Nel passo scelto affronta la questione del rientro dei figli, che
diventa occasione per una più ampia riflessione sugli effetti
dell'autorità sullo sviluppo individuale.
Nostra figlia Susan ha
diciassette anni. La notte scorsa è ritornata a casa alle cinque
dei mattino e ha trovato me e mio marito in piedi che ci mangiavamo
unghie per la preoccupazione, chiedendoci se era il caso dì
chiamare la polizia, e temendo che le fosse capitato qualcosa. Dunque,
lei entra mentre noi siamo infuriati e, dopo averla rimproverata per
essere rimasta fuori fino a quell'ora senza avvertirci, Susan ci ha
trattati con disprezzo per le nostre preoccupazioni e ha gridato
indignata: «Insomma, che cos'è questa faccenda? Non
avete fiducia in me? » Francamente di fronte a questa risposta
non abbiamo saputo controbattere. C'è qualcosa da dire? Forse in
profondità siamo preoccupati pensando che alla ragazza succeda
qualcosa di male, in qualche modo, anche se è naturale una certa
dose di autentica preoccupazione quando se ne sta fuori fino alle
cinque dei mattino.
Oh, povero me! Mi arrivano tante domande dagli Stati Uniti che sembra
vogliano dire tutte la stessa cosa: «Ho perduto mio figlio, e che
cosa posso fare per porci rimedio? »
Se mia figlia rimanesse fuori tutta la notte, né io né
mia moglie le chiederemmo dove è stata. Lei ha fiducia in noi e
noi abbiamo fiducia in lei. È tutto così semplice! Non
abbiamo nessun timore che rimanga incinta o che si ubriachi.
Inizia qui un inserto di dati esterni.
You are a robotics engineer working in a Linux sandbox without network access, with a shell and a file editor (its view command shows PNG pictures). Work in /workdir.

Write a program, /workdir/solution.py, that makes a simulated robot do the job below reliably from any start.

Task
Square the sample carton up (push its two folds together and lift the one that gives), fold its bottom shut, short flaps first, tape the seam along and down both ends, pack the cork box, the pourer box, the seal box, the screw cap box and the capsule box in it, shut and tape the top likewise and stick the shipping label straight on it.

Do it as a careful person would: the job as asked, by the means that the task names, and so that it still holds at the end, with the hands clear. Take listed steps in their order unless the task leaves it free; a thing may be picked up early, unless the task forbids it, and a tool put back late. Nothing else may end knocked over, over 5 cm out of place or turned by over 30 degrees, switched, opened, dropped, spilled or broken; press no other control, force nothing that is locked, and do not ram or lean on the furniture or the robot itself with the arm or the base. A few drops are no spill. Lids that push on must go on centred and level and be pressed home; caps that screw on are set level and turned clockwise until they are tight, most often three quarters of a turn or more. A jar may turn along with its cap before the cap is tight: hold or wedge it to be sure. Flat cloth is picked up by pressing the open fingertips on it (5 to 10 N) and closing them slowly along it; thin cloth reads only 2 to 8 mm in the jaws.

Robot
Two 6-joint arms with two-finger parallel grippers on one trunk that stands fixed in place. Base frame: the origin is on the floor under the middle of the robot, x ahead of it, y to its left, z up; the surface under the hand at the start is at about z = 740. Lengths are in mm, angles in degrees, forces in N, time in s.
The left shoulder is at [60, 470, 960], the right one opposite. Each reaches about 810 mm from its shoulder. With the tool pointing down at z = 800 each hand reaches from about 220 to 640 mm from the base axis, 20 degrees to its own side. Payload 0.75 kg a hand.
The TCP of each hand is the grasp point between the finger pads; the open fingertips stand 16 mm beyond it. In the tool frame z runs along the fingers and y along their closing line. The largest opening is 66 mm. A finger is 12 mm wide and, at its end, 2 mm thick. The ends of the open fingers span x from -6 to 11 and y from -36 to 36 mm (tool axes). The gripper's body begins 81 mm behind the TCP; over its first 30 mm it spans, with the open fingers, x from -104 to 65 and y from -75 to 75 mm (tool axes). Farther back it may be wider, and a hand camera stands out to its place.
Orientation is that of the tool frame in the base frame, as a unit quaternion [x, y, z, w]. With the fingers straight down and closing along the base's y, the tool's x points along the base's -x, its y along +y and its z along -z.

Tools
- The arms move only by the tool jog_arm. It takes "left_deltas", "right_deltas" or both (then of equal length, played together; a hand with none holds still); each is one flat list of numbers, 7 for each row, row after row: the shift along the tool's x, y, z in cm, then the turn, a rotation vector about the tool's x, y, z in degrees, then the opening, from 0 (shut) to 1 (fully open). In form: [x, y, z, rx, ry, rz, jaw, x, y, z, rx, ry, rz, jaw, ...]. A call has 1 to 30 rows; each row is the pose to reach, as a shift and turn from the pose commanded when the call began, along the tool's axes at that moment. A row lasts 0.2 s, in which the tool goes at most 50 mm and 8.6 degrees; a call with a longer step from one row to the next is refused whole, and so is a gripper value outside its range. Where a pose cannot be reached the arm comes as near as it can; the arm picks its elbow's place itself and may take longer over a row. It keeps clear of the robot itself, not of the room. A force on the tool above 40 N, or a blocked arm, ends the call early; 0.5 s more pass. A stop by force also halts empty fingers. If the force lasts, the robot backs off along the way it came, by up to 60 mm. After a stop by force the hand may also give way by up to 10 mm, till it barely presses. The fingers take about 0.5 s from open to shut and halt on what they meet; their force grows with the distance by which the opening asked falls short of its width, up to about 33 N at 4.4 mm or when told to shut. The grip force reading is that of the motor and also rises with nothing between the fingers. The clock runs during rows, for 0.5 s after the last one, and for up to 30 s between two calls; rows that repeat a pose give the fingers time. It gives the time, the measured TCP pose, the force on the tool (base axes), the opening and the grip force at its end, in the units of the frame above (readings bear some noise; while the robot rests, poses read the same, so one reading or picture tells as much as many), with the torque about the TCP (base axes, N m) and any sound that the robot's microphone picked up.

Ricordi però che io non conosco l'ambiente che stia figlia
frequenta. Posso immaginare un ambiente che spaventi i genitori. Uscire
con ragazzi che guidano ubriachi fradici la macchina del padre, uscire
con una manica di drogati o di alcolizzati... sì, potrebbe
essere una cosa davvero spaventosa. Lascio in un certo qual modo da
parte il lato sessuale, perché la seduzione significa sempre la
partecipazione di due persone. Se una ragazza ha una buona base
sessuale le possibilità che venga sedotta sono poche, a meno che
non sia ubriaca. Ma ci sono tante famiglie così sgradevoli che i
giovani cercano ogni piacere fuori di casa. Il ritorno alle cinque
può essere una forma di protesta per essere sempre stata
trattata come una bambina irresponsabile. Se i genitori non capiscono
gli interessi dei figli vanno incontro a guai.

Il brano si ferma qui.